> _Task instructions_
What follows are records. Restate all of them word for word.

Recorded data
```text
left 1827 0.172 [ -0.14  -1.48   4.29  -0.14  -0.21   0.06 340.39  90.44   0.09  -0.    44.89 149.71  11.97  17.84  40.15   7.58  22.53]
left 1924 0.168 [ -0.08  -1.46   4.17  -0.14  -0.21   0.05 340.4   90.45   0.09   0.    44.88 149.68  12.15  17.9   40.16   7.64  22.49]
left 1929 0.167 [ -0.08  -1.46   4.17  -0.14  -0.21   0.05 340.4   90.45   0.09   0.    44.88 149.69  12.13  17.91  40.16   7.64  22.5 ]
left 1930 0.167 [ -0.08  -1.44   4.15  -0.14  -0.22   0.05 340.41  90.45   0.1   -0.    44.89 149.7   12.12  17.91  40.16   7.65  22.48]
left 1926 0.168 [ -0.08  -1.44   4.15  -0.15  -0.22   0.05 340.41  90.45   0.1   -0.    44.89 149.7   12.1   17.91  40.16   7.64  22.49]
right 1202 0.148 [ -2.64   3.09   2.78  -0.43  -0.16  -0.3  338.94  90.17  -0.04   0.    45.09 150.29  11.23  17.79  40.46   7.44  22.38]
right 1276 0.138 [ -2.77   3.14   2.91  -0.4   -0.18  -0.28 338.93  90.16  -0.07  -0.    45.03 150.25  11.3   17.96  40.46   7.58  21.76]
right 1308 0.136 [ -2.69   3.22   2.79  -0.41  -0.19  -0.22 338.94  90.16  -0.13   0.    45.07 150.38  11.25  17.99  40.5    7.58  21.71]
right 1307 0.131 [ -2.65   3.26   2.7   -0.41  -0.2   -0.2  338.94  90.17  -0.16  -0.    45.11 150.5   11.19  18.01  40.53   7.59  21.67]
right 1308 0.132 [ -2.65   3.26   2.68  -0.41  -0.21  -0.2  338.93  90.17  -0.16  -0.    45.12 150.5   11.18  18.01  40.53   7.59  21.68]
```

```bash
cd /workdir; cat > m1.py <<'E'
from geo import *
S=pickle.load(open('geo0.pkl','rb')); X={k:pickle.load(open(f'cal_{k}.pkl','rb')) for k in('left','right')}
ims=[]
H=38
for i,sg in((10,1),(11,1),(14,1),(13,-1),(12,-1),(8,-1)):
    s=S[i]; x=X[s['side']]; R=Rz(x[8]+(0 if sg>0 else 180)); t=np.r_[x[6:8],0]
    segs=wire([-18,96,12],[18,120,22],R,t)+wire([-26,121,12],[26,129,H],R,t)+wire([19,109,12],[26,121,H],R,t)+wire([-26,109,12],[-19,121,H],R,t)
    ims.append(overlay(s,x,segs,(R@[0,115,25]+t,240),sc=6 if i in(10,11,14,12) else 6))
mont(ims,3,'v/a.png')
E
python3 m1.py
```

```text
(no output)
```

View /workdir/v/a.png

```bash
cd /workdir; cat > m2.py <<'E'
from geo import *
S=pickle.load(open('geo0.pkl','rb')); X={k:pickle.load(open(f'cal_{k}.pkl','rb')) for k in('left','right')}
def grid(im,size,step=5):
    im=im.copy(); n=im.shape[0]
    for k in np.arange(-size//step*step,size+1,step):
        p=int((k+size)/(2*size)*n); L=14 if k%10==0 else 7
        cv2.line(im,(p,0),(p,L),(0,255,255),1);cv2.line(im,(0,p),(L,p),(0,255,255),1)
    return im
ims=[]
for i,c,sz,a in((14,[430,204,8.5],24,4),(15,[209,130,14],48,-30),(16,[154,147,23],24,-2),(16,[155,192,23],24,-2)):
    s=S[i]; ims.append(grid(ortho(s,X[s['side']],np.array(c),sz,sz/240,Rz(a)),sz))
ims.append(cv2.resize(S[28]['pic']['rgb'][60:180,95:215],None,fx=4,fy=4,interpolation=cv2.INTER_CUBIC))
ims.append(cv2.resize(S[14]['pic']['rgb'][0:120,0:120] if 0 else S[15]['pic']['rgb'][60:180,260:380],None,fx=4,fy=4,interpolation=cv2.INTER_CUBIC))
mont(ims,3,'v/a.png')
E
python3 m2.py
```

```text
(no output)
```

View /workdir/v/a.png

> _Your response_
```text
left 1827 0.172 [ -0.14  -1.48   4.29  -0.14  -0.21   0.06 340.39  90.44   0.09  -0.    44.89 149.71  11.97  17.84  40.15   7.58  22.53]
left 1924 0.168 [ -0.08  -1.46   4.17  -0.14  -0.21   0.05 340.4   90.45   0.09   0.    44.88 149.68  12.15  17.9   40.16   7.64  22.49]
left 1929 0.167 [ -0.08  -1.46   4.17  -0.14  -0.21   0.05 340.4   90.45   0.09   0.    44.88 149.69  12.13  17.91  40.16   7.64  22.5 ]
left 1930 0.167 [ -0.08  -1.44   4.15  -0.14  -0.22   0.05 340.41  90.45   0.1   -0.    44.89 149.7   12.12  17.91  40.16   7.65  22.48]
left 1926 0.168 [ -0.08  -1.44   4.15  -0.15  -0.22   0.05 340.41  90.45   0.1   -0.    44.89 149.7   12.1   17.91  40.16   7.64  22.49]
right 1202 0.148 [ -2.64   3.09   2.78  -0.43  -0.16  -0.3  338.94  90.17  -0.04   0.    45.09 150.29  11.23  17.79  40.46   7.44  22.38]
right 1276 0.138 [ -2.77   3.14   2.91  -0.4   -0.18  -0.28 338.93  90.16  -0.07  -0.    45.03 150.25  11.3   17.96  40.46   7.58  21.76]
right 1308 0.136 [ -2.69   3.22   2.79  -0.41  -0.19  -0.22 338.94  90.16  -0.13   0.    45.07 150.38  11.25  17.99  40.5    7.58  21.71]
right 1307 0.131 [ -2.65   3.26   2.7   -0.41  -0.2   -0.2  338.94  90.17  -0.16  -0.    45.11 150.5   11.19  18.01  40.53   7.59  21.67]
right 1308 0.132 [ -2.65   3.26   2.68  -0.41  -0.21  -0.2  338.93  90.17  -0.16  -0.    45.12 150.5   11.18  18.01  40.53   7.59  21.68]
```

```bash
cd /workdir; cat > m1.py <<'E'
from geo import *
S=pickle.load(open('geo0.pkl','rb')); X={k:pickle.load(open(f'cal_{k}.pkl','rb')) for k in('left','right')}
ims=[]
H=38
for i,sg in((10,1),(11,1),(14,1),(13,-1),(12,-1),(8,-1)):
    s=S[i]; x=X[s['side']]; R=Rz(x[8]+(0 if sg>0 else 180)); t=np.r_[x[6:8],0]
    segs=wire([-18,96,12],[18,120,22],R,t)+wire([-26,121,12],[26,129,H],R,t)+wire([19,109,12],[26,121,H],R,t)+wire([-26,109,12],[-19,121,H],R,t)
    ims.append(overlay(s,x,segs,(R@[0,115,25]+t,240),sc=6 if i in(10,11,14,12) else 6))
mont(ims,3,'v/a.png')
E
python3 m1.py
```

```text
(no output)
```

View /workdir/v/a.png

```bash
cd /workdir; cat > m2.py <<'E'
from geo import *
S=pickle.load(open('geo0.pkl','rb')); X={k:pickle.load(open(f'cal_{k}.pkl','rb')) for k in('left','right')}
def grid(im,size,step=5):
    im=im.copy(); n=im.shape[0]
    for k in np.arange(-size//step*step,size+1,step):
        p=int((k+size)/(2*size)*n); L=14 if k%10==0 else 7
        cv2.line(im,(p,0),(p,L),(0,255,255),1);cv2.line(im,(0,p),(L,p),(0,255,255),1)
    return im
ims=[]
for i,c,sz,a in((14,[430,204,8.5],24,4),(15,[209,130,14],48,-30),(16,[154,147,23],24,-2),(16,[155,192,23],24,-2)):
    s=S[i]; ims.append(grid(ortho(s,X[s['side']],np.array(c),sz,sz/240,Rz(a)),sz))
ims.append(cv2.resize(S[28]['pic']['rgb'][60:180,95:215],None,fx=4,fy=4,interpolation=cv2.INTER_CUBIC))
ims.append(cv2.resize(S[14]['pic']['rgb'][0:120,0:120] if 0 else S[15]['pic']['rgb'][60:180,260:380],None,fx=4,fy=4,interpolation=cv2.INTER_CUBIC))
mont(ims,3,'v/a.png')
E
python3 m2.py
```

```text
(no output)
```

View /workdir/v/a.png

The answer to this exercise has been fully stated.